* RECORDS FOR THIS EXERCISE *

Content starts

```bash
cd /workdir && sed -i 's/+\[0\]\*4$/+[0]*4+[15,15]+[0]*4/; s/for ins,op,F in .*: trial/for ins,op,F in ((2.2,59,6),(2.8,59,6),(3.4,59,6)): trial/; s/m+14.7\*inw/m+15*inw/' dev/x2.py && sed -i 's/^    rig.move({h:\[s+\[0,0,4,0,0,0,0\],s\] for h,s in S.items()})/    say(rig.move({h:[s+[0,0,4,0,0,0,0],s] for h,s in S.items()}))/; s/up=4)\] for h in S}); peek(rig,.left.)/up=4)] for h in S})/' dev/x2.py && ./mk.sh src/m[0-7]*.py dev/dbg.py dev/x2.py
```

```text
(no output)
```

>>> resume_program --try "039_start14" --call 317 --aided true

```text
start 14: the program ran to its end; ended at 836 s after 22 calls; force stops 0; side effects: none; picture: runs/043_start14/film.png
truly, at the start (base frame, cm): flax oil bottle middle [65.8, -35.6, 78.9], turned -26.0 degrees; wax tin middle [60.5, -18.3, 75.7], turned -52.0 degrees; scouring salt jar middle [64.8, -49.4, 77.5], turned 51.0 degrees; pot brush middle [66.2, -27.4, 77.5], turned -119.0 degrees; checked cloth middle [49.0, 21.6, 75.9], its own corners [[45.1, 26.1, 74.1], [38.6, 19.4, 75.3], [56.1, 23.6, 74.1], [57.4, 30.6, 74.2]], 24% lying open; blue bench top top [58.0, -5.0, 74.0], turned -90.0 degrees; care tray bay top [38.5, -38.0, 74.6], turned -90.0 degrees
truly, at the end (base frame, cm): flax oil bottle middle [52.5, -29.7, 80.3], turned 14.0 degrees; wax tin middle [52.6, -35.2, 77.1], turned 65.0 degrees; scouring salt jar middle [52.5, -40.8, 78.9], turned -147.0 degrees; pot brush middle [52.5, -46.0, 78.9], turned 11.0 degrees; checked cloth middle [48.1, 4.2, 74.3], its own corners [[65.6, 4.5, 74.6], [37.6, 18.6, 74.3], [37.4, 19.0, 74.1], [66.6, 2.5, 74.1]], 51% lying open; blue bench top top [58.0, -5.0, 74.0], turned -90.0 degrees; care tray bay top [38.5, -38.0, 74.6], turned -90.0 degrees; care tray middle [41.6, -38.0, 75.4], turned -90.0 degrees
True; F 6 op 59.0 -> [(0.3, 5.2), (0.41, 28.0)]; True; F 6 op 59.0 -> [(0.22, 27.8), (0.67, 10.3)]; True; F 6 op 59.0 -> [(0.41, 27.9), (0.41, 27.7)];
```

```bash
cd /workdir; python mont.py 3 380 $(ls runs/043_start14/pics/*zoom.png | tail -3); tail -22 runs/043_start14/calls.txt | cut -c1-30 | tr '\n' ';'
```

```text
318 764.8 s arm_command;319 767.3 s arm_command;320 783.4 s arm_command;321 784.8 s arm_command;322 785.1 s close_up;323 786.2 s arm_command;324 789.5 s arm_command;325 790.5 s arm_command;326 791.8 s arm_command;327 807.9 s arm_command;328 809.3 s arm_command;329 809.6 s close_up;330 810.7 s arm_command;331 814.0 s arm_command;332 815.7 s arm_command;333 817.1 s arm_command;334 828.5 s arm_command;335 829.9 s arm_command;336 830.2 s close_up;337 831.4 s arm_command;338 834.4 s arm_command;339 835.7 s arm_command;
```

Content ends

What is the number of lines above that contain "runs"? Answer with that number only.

2